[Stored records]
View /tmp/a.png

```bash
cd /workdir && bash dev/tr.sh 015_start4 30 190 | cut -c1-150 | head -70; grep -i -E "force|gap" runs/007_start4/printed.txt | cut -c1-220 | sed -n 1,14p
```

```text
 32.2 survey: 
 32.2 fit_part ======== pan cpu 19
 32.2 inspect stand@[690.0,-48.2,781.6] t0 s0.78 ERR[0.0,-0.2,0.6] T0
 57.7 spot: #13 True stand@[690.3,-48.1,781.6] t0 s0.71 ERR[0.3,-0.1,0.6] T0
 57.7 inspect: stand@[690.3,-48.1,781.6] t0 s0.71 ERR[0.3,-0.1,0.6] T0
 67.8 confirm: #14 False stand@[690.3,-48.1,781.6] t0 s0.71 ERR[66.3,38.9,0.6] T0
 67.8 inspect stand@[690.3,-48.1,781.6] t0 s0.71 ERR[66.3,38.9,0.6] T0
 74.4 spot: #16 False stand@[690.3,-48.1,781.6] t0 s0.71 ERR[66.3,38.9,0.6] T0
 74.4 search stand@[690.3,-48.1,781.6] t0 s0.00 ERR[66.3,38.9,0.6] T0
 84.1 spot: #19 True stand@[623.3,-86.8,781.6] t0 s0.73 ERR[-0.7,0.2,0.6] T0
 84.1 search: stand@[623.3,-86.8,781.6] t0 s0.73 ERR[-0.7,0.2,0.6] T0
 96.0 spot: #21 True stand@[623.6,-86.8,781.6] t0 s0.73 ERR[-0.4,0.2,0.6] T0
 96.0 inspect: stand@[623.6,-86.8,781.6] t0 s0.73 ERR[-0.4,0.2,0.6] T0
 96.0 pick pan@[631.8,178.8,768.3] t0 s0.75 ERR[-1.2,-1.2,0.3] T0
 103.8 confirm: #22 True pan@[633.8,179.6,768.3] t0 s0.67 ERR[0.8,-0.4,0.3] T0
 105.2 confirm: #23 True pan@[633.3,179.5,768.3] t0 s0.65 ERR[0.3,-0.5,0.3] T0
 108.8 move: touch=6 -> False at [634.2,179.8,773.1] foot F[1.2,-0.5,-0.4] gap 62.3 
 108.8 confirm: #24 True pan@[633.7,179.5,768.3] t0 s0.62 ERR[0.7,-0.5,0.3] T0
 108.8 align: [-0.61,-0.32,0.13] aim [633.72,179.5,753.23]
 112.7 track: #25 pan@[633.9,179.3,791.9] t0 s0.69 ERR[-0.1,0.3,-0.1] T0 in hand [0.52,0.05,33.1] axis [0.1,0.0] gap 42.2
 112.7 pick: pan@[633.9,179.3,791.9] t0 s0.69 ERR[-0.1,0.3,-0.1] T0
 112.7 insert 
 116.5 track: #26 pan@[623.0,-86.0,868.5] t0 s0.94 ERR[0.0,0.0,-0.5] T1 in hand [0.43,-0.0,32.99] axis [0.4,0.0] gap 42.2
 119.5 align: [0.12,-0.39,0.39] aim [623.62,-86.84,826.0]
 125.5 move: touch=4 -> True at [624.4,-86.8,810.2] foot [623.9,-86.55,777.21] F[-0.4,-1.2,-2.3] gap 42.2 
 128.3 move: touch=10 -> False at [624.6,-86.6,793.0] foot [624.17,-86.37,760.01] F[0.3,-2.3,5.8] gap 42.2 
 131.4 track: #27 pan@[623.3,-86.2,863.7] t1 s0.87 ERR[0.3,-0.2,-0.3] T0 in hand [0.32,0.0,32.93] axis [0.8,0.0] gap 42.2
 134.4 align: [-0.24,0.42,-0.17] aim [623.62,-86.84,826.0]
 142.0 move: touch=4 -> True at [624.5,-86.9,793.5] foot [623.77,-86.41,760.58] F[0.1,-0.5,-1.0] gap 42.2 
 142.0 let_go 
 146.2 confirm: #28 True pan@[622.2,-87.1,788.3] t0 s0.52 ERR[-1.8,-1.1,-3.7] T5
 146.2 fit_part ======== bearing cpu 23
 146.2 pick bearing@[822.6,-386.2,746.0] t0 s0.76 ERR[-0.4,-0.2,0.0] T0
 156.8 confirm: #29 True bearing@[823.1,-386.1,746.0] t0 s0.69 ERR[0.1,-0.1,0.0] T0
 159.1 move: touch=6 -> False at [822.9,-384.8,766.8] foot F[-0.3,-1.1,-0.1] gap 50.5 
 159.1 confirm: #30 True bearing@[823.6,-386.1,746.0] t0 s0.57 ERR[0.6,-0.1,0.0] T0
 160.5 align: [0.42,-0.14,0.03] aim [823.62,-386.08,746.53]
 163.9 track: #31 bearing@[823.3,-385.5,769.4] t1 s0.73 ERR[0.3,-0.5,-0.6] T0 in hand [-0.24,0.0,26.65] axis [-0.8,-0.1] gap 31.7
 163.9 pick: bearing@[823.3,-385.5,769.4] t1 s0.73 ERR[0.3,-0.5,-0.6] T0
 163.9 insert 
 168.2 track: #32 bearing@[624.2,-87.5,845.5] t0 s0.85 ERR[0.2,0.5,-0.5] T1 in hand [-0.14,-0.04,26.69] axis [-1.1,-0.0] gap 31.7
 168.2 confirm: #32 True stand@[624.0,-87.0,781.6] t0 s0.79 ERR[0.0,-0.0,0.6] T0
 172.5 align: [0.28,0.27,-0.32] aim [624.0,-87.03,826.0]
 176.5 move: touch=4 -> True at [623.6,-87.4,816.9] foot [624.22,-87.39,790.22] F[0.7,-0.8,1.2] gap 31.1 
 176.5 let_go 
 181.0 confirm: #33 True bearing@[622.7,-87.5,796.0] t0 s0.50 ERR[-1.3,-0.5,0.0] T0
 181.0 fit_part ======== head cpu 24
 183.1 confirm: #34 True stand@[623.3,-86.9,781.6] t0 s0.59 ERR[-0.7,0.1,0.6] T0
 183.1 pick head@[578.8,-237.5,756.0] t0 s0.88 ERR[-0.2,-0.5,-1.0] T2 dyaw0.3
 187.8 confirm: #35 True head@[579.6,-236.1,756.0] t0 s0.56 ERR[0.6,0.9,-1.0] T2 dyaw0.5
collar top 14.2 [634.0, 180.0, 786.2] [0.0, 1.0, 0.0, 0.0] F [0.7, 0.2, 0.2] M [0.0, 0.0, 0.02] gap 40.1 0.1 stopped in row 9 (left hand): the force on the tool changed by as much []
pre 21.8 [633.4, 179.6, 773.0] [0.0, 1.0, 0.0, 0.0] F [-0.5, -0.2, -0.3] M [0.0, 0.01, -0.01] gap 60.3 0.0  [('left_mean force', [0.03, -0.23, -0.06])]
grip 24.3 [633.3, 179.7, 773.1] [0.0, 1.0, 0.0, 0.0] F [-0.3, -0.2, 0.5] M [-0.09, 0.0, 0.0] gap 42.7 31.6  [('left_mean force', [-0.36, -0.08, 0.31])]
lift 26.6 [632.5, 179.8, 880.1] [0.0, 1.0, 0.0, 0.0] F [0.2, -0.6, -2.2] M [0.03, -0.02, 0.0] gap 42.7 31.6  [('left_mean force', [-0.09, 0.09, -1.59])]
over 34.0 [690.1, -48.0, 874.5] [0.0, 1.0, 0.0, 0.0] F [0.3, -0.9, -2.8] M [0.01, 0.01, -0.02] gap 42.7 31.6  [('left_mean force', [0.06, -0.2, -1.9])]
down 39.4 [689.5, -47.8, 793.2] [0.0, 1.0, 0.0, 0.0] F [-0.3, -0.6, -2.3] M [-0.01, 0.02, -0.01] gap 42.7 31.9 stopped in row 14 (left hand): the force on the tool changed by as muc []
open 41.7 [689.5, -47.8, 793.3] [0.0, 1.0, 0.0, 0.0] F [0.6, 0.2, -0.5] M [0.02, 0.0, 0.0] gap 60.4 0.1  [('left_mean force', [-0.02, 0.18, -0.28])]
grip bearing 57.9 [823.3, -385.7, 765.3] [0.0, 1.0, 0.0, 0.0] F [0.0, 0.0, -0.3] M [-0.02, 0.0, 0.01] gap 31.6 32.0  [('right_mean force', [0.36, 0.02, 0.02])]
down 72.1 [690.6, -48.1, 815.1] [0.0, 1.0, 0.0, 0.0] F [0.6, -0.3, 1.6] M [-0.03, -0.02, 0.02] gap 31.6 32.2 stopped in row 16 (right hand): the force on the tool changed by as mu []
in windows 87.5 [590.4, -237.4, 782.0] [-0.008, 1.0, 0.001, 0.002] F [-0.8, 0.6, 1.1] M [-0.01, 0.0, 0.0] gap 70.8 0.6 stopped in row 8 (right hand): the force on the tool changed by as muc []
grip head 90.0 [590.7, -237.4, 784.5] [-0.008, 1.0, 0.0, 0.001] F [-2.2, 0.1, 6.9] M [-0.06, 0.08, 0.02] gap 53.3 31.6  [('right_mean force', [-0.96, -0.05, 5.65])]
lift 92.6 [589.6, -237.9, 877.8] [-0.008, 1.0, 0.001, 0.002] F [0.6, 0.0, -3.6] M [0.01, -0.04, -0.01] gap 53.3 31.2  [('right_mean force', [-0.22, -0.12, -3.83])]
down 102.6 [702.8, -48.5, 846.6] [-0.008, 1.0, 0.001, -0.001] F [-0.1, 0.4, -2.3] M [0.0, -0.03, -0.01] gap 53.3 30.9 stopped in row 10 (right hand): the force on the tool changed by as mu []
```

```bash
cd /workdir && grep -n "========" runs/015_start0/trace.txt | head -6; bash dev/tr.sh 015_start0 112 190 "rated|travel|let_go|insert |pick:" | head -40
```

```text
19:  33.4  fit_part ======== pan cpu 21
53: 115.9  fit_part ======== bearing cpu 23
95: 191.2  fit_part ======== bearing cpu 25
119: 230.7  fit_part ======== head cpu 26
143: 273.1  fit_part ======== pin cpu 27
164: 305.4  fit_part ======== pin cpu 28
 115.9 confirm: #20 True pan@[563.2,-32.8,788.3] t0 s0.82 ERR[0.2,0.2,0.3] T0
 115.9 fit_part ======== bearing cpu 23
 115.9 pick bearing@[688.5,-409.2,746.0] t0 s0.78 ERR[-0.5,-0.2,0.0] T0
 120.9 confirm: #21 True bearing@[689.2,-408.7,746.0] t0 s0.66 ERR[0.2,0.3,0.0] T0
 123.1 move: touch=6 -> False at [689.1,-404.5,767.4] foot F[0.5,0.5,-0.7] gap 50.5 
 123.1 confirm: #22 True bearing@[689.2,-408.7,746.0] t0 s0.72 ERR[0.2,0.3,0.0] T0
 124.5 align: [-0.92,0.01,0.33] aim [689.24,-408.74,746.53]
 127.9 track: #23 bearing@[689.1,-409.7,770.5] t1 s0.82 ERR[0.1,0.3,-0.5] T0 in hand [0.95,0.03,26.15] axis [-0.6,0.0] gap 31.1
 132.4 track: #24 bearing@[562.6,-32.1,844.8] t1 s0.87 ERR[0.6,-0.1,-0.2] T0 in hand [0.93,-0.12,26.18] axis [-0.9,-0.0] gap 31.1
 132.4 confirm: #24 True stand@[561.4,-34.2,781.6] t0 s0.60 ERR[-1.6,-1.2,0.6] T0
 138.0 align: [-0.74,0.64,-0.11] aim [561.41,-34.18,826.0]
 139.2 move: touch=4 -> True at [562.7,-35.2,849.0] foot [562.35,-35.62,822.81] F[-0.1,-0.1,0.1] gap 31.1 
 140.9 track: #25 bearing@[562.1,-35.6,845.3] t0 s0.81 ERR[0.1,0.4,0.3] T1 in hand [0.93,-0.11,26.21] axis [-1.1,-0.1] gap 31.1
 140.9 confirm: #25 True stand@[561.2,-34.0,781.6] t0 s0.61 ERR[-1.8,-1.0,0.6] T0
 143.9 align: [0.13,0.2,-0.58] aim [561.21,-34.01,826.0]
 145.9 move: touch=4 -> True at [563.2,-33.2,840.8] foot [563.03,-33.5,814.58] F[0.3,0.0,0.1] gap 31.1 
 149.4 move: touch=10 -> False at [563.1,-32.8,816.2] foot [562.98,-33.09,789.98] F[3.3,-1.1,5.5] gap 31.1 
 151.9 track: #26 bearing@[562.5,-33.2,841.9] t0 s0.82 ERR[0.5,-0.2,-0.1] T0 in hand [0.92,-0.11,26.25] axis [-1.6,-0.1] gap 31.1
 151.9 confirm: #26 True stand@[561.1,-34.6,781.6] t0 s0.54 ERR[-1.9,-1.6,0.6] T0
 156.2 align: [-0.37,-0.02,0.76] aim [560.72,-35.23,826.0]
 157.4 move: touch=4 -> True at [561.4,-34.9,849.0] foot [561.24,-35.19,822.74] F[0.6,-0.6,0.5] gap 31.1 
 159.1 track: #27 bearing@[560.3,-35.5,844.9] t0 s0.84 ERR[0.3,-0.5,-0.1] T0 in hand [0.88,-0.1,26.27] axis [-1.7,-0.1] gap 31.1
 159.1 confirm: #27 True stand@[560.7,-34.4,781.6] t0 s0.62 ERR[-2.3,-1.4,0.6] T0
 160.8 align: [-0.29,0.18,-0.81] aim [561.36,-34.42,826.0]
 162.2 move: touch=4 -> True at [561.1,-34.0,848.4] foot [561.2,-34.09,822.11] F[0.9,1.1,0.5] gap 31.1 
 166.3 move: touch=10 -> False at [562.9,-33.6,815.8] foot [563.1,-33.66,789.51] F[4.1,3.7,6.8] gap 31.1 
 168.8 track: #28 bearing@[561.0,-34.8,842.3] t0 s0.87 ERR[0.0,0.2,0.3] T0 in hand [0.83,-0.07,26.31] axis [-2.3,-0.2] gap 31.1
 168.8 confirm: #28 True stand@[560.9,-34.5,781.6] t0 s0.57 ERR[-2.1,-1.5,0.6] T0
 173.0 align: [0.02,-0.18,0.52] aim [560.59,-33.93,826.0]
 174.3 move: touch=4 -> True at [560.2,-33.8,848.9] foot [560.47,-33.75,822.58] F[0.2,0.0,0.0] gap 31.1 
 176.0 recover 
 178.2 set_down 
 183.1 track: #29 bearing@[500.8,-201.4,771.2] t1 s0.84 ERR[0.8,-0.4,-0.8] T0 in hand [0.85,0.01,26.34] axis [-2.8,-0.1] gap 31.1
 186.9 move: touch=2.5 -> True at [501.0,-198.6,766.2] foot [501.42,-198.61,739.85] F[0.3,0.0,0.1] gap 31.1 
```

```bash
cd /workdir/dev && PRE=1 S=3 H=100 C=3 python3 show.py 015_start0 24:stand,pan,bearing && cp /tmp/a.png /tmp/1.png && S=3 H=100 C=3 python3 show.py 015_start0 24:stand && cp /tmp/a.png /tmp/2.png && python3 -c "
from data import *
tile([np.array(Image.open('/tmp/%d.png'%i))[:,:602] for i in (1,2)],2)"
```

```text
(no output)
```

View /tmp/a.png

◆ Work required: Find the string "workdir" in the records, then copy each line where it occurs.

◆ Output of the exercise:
cd /workdir && bash dev/tr.sh 015_start4 30 190 | cut -c1-150 | head -70; grep -i -E "force|gap" runs/007_start4/printed.txt | cut -c1-220 | sed -n 1,14p
cd /workdir && grep -n "========" runs/015_start0/trace.txt | head -6; bash dev/tr.sh 015_start0 112 190 "rated|travel|let_go|insert |pick:" | head -40
cd /workdir/dev && PRE=1 S=3 H=100 C=3 python3 show.py 015_start0 24:stand,pan,bearing && cp /tmp/a.png /tmp/1.png && S=3 H=100 C=3 python3 show.py 015_start0 24:stand && cp /tmp/a.png /tmp/2.png && python3 -c "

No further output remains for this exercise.